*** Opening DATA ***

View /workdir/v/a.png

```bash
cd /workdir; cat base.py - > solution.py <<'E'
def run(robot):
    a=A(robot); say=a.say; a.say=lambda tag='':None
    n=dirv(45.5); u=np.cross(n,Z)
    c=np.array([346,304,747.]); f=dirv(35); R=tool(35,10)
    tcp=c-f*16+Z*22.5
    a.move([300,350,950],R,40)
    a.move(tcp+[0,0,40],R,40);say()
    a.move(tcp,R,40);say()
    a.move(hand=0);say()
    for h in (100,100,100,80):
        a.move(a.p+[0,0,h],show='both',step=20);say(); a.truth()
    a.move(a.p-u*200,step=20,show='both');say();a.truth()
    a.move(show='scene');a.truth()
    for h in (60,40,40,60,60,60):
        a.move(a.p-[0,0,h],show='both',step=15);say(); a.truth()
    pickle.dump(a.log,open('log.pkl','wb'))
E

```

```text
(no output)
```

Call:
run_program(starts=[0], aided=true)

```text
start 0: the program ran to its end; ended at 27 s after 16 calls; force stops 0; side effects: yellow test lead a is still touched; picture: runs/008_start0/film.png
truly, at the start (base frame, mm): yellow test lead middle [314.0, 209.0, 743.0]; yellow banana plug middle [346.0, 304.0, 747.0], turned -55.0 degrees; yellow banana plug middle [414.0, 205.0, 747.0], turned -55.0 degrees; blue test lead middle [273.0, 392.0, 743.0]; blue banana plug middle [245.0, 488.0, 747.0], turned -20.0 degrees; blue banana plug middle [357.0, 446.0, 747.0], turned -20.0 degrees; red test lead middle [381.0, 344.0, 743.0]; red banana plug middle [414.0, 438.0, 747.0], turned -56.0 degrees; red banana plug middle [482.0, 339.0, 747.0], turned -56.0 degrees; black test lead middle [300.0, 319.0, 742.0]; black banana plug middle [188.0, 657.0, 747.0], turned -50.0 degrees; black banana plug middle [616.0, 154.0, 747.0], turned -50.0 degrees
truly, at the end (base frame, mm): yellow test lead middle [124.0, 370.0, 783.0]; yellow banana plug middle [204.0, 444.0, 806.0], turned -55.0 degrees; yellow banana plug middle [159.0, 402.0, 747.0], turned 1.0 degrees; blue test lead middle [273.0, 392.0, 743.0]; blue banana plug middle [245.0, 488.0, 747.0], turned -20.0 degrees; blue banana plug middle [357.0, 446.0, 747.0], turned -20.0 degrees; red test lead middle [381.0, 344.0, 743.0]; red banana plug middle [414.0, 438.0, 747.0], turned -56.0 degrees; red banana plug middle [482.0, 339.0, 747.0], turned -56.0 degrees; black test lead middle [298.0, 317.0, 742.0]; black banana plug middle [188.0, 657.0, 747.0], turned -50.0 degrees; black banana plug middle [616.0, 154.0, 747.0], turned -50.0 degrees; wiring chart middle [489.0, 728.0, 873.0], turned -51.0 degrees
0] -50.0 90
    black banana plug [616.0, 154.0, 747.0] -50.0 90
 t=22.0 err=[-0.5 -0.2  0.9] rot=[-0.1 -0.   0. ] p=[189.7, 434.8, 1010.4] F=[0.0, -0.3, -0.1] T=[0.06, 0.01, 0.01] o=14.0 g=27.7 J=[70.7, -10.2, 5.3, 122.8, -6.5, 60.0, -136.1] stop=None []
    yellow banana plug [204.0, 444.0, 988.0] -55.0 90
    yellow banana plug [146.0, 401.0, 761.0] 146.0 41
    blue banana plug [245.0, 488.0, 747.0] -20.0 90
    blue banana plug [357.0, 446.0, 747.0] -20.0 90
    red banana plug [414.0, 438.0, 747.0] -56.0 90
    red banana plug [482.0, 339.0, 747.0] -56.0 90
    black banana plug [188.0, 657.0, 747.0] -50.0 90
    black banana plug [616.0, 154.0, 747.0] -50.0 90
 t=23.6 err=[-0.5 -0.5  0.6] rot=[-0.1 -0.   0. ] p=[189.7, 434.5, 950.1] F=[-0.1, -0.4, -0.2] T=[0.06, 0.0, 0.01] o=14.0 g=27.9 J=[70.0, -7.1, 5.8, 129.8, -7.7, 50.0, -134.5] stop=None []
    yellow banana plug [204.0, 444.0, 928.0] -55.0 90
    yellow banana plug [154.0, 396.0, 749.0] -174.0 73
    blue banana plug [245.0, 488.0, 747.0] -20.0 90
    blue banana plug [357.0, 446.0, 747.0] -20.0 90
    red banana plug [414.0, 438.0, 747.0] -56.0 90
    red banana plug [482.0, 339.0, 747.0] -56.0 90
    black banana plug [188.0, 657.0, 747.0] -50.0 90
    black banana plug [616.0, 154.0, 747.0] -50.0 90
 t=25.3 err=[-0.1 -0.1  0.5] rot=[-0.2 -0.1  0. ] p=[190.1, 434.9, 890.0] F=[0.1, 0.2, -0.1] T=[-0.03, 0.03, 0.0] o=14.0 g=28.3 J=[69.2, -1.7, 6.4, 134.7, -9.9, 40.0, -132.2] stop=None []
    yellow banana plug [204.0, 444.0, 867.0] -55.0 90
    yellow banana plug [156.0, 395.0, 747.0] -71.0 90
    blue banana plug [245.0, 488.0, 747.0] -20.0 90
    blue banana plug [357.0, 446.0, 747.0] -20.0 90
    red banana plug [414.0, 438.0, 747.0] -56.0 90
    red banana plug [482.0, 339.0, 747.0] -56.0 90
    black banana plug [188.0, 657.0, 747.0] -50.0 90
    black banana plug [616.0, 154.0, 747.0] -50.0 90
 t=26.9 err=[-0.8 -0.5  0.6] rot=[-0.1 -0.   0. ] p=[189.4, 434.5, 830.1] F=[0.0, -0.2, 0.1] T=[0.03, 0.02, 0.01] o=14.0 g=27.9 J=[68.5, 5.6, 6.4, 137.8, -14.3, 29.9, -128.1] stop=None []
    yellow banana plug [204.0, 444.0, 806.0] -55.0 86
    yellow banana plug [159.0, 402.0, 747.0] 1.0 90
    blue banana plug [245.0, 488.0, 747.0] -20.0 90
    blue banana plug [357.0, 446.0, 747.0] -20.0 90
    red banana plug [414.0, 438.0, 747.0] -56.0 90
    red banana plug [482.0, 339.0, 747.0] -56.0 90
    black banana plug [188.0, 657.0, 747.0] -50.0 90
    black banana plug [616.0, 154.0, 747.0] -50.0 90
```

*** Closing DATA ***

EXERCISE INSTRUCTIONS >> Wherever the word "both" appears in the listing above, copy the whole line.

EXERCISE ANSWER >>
        a.move(a.p+[0,0,h],show='both',step=20);say(); a.truth()
    a.move(a.p-u*200,step=20,show='both');say();a.truth()
        a.move(a.p-[0,0,h],show='both',step=15);say(); a.truth()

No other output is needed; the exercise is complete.